The New York Times does give reason to question the deal, however: "Warner Bros. Discovery has $40 billion in debt and $5 billion in free cash flow, while Paramount has negative cash flow and $15 billion in debt," the Times details. "In other words, the combined company would have a crushing debt load and little money to pay that down or spend on content."
STREAMING WARS
So, could a new platform combining Max (WBD's platform) with Paramount+ compete? Well, the combined total subscribers would put the new platform at about 158 million. That number is still dwarfed by Netflix's 247 million subscribers, and only edges out Disney+'s 150 million…until you add the additional 49 million subscribers Disney also has on Hulu.

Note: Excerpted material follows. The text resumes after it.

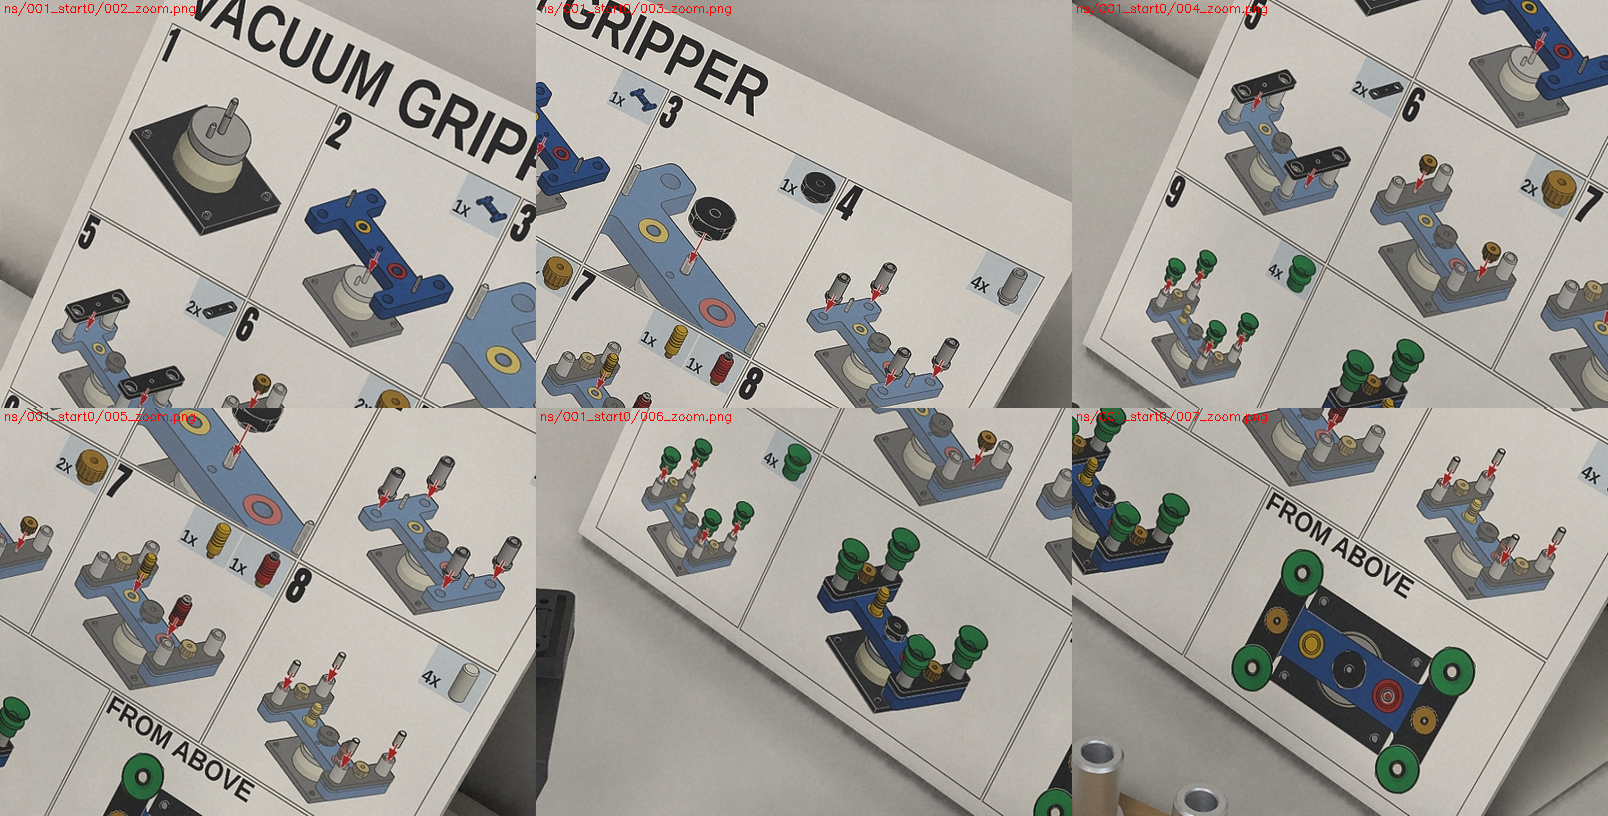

The deal would give WBD more than just subscribers. As Variety notes, the studio would acquire several of Paramount's major franchises including Top Gun, Mission Impossible, Terminator, and Transformers. Paramount's TV assets include CBS, MTV, Comedy Central, BET, and Nickelodeon.
VERDICT
It was always clear the streaming wars would shift from an endless growth and competition phase, to a mergers and consolidation phase. Maybe it required the 5-ish month pause of the WGA/SAG strikes to instigate the transition, but even if this deal doesn't go through, we're clearly entering a new era.